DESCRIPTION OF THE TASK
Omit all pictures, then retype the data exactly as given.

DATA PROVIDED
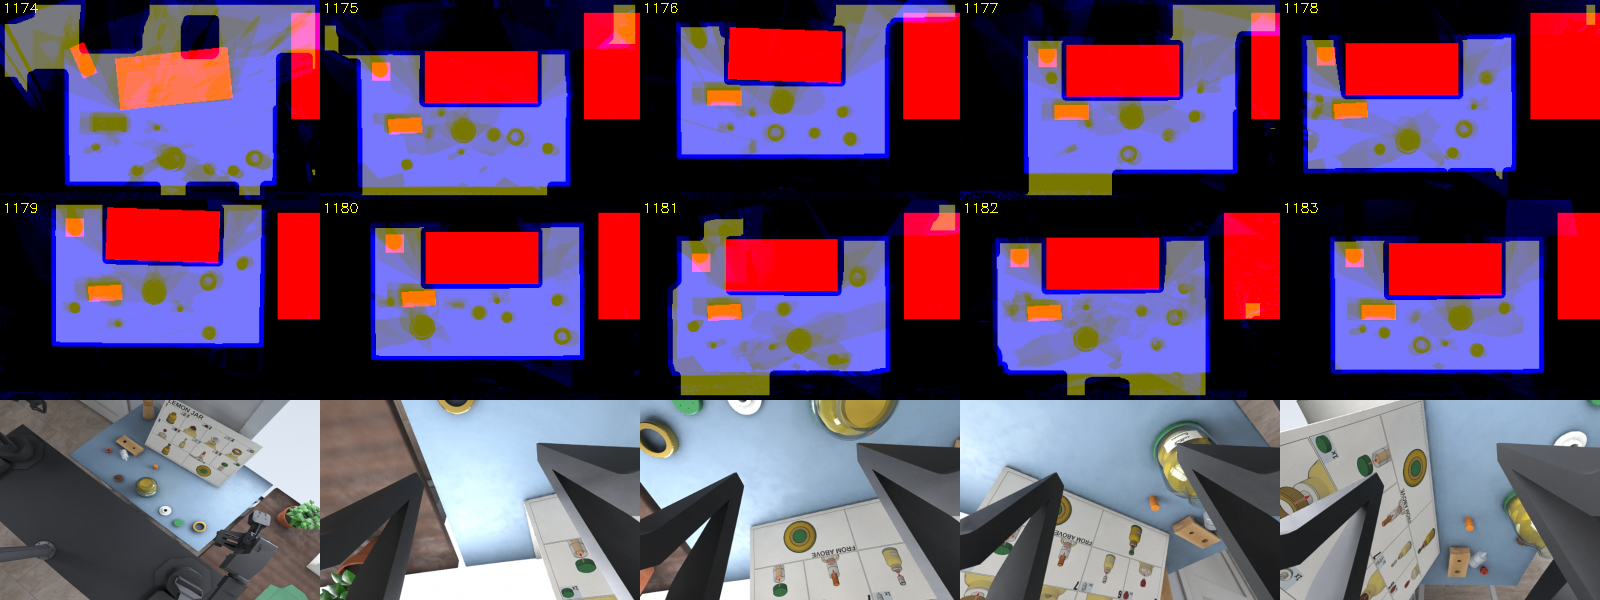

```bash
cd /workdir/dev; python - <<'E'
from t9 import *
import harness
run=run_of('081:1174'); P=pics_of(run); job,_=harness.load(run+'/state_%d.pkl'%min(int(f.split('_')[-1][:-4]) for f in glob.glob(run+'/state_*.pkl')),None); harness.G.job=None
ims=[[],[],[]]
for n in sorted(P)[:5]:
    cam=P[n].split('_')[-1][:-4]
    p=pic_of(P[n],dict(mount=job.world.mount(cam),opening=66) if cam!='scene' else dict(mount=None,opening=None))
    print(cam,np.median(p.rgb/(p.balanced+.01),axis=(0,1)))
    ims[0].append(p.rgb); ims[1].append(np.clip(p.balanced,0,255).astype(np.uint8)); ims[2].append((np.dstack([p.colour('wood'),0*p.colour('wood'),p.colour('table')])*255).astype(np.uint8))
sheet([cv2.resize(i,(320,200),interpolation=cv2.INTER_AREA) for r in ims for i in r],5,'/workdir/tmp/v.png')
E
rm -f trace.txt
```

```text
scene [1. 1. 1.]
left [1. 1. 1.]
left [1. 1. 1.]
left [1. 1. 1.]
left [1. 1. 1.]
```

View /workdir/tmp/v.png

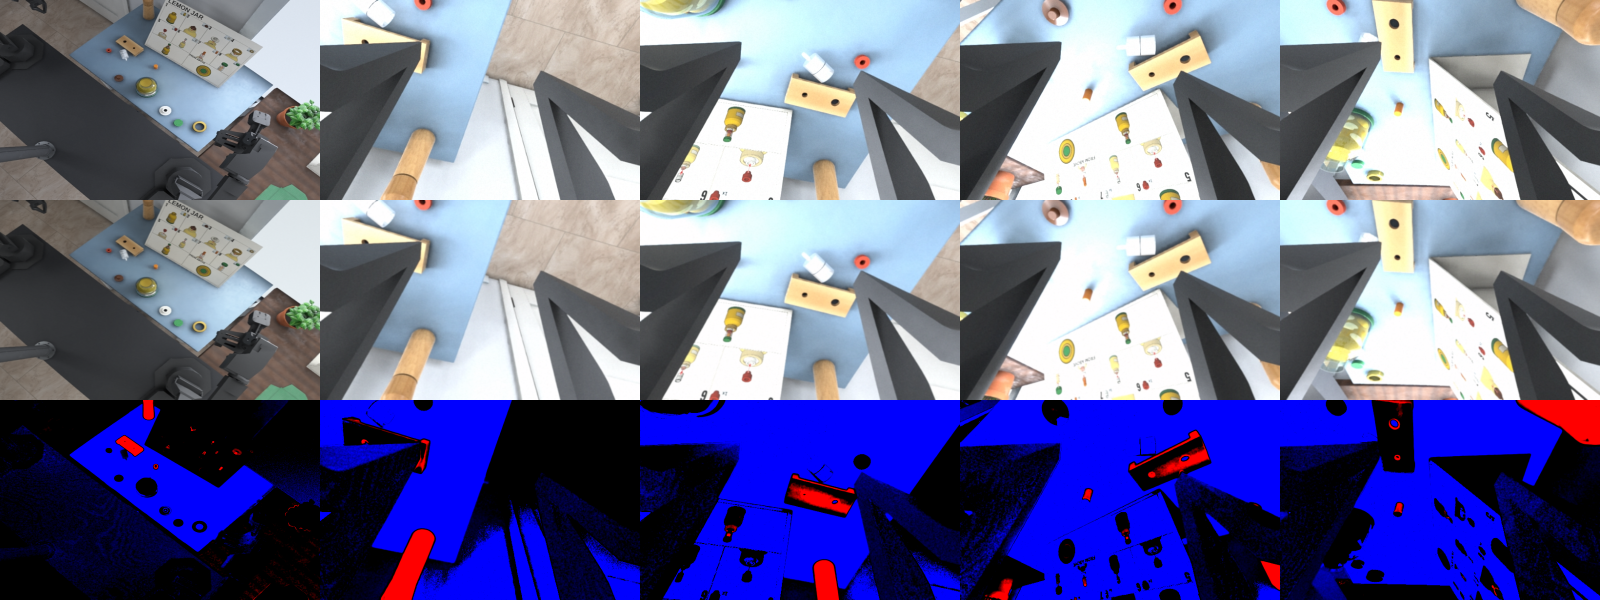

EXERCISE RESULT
```bash
cd /workdir/dev; python - <<'E'
from t9 import *
import harness
run=run_of('081:1174'); P=pics_of(run); job,_=harness.load(run+'/state_%d.pkl'%min(int(f.split('_')[-1][:-4]) for f in glob.glob(run+'/state_*.pkl')),None); harness.G.job=None
ims=[[],[],[]]
for n in sorted(P)[:5]:
    cam=P[n].split('_')[-1][:-4]
    p=pic_of(P[n],dict(mount=job.world.mount(cam),opening=66) if cam!='scene' else dict(mount=None,opening=None))
    print(cam,np.median(p.rgb/(p.balanced+.01),axis=(0,1)))
    ims[0].append(p.rgb); ims[1].append(np.clip(p.balanced,0,255).astype(np.uint8)); ims[2].append((np.dstack([p.colour('wood'),0*p.colour('wood'),p.colour('table')])*255).astype(np.uint8))
sheet([cv2.resize(i,(320,200),interpolation=cv2.INTER_AREA) for r in ims for i in r],5,'/workdir/tmp/v.png')
E
rm -f trace.txt
```

```text
scene [1. 1. 1.]
left [1. 1. 1.]
left [1. 1. 1.]
left [1. 1. 1.]
left [1. 1. 1.]
```

View /workdir/tmp/v.png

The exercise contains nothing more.